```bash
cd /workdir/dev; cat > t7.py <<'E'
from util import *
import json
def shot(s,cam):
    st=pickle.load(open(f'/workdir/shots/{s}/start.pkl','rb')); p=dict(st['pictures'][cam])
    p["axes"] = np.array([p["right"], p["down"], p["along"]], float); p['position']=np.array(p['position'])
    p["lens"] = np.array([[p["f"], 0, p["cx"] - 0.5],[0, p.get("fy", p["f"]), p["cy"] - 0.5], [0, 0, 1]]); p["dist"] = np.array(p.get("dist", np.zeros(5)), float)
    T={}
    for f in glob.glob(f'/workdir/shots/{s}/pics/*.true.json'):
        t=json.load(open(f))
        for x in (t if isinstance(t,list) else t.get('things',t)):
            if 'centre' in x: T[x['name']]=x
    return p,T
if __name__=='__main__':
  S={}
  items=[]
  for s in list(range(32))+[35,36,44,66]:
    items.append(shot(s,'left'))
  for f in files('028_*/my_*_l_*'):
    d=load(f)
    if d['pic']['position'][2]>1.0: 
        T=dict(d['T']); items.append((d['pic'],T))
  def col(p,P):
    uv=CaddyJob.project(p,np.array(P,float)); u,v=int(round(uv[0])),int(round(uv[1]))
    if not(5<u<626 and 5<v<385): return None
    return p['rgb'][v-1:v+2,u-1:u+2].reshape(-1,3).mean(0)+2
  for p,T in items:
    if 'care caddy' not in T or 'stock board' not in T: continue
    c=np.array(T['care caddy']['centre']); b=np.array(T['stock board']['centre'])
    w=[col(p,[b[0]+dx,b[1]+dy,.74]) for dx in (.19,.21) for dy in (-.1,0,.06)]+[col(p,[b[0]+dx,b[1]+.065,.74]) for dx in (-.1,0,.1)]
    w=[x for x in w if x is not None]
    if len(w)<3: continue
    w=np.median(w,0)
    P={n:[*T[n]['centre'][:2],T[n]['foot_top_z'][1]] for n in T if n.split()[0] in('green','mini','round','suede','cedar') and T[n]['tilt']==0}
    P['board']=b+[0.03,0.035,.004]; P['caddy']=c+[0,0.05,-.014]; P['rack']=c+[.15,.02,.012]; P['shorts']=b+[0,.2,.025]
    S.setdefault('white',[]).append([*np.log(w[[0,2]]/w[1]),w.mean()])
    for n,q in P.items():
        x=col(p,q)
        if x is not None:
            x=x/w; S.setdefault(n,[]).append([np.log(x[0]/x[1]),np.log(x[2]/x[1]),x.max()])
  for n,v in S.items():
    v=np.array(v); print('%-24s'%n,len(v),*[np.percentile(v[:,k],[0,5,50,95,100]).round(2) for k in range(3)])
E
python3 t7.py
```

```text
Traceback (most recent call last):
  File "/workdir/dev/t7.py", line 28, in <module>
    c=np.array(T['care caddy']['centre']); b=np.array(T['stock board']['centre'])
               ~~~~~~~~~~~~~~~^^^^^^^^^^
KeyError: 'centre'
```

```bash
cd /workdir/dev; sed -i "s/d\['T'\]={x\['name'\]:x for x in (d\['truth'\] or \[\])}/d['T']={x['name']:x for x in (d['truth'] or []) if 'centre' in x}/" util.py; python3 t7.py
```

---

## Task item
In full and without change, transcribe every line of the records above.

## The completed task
```bash
cd /workdir/dev; cat > t7.py <<'E'
from util import *
import json
def shot(s,cam):
    st=pickle.load(open(f'/workdir/shots/{s}/start.pkl','rb')); p=dict(st['pictures'][cam])
    p["axes"] = np.array([p["right"], p["down"], p["along"]], float); p['position']=np.array(p['position'])
    p["lens"] = np.array([[p["f"], 0, p["cx"] - 0.5],[0, p.get("fy", p["f"]), p["cy"] - 0.5], [0, 0, 1]]); p["dist"] = np.array(p.get("dist", np.zeros(5)), float)
    T={}
    for f in glob.glob(f'/workdir/shots/{s}/pics/*.true.json'):
        t=json.load(open(f))
        for x in (t if isinstance(t,list) else t.get('things',t)):
            if 'centre' in x: T[x['name']]=x
    return p,T
if __name__=='__main__':
  S={}
  items=[]
  for s in list(range(32))+[35,36,44,66]:
    items.append(shot(s,'left'))
  for f in files('028_*/my_*_l_*'):
    d=load(f)
    if d['pic']['position'][2]>1.0: 
        T=dict(d['T']); items.append((d['pic'],T))
  def col(p,P):
    uv=CaddyJob.project(p,np.array(P,float)); u,v=int(round(uv[0])),int(round(uv[1]))
    if not(5<u<626 and 5<v<385): return None
    return p['rgb'][v-1:v+2,u-1:u+2].reshape(-1,3).mean(0)+2
  for p,T in items:
    if 'care caddy' not in T or 'stock board' not in T: continue
    c=np.array(T['care caddy']['centre']); b=np.array(T['stock board']['centre'])
    w=[col(p,[b[0]+dx,b[1]+dy,.74]) for dx in (.19,.21) for dy in (-.1,0,.06)]+[col(p,[b[0]+dx,b[1]+.065,.74]) for dx in (-.1,0,.1)]
    w=[x for x in w if x is not None]
    if len(w)<3: continue
    w=np.median(w,0)
    P={n:[*T[n]['centre'][:2],T[n]['foot_top_z'][1]] for n in T if n.split()[0] in('green','mini','round','suede','cedar') and T[n]['tilt']==0}
    P['board']=b+[0.03,0.035,.004]; P['caddy']=c+[0,0.05,-.014]; P['rack']=c+[.15,.02,.012]; P['shorts']=b+[0,.2,.025]
    S.setdefault('white',[]).append([*np.log(w[[0,2]]/w[1]),w.mean()])
    for n,q in P.items():
        x=col(p,q)
        if x is not None:
            x=x/w; S.setdefault(n,[]).append([np.log(x[0]/x[1]),np.log(x[2]/x[1]),x.max()])
  for n,v in S.items():
    v=np.array(v); print('%-24s'%n,len(v),*[np.percentile(v[:,k],[0,5,50,95,100]).round(2) for k in range(3)])
E
python3 t7.py
```

```text
Traceback (most recent call last):
  File "/workdir/dev/t7.py", line 28, in <module>
    c=np.array(T['care caddy']['centre']); b=np.array(T['stock board']['centre'])
               ~~~~~~~~~~~~~~~^^^^^^^^^^
KeyError: 'centre'
```

```bash
cd /workdir/dev; sed -i "s/d\['T'\]={x\['name'\]:x for x in (d\['truth'\] or \[\])}/d['T']={x['name']:x for x in (d['truth'] or []) if 'centre' in x}/" util.py; python3 t7.py
```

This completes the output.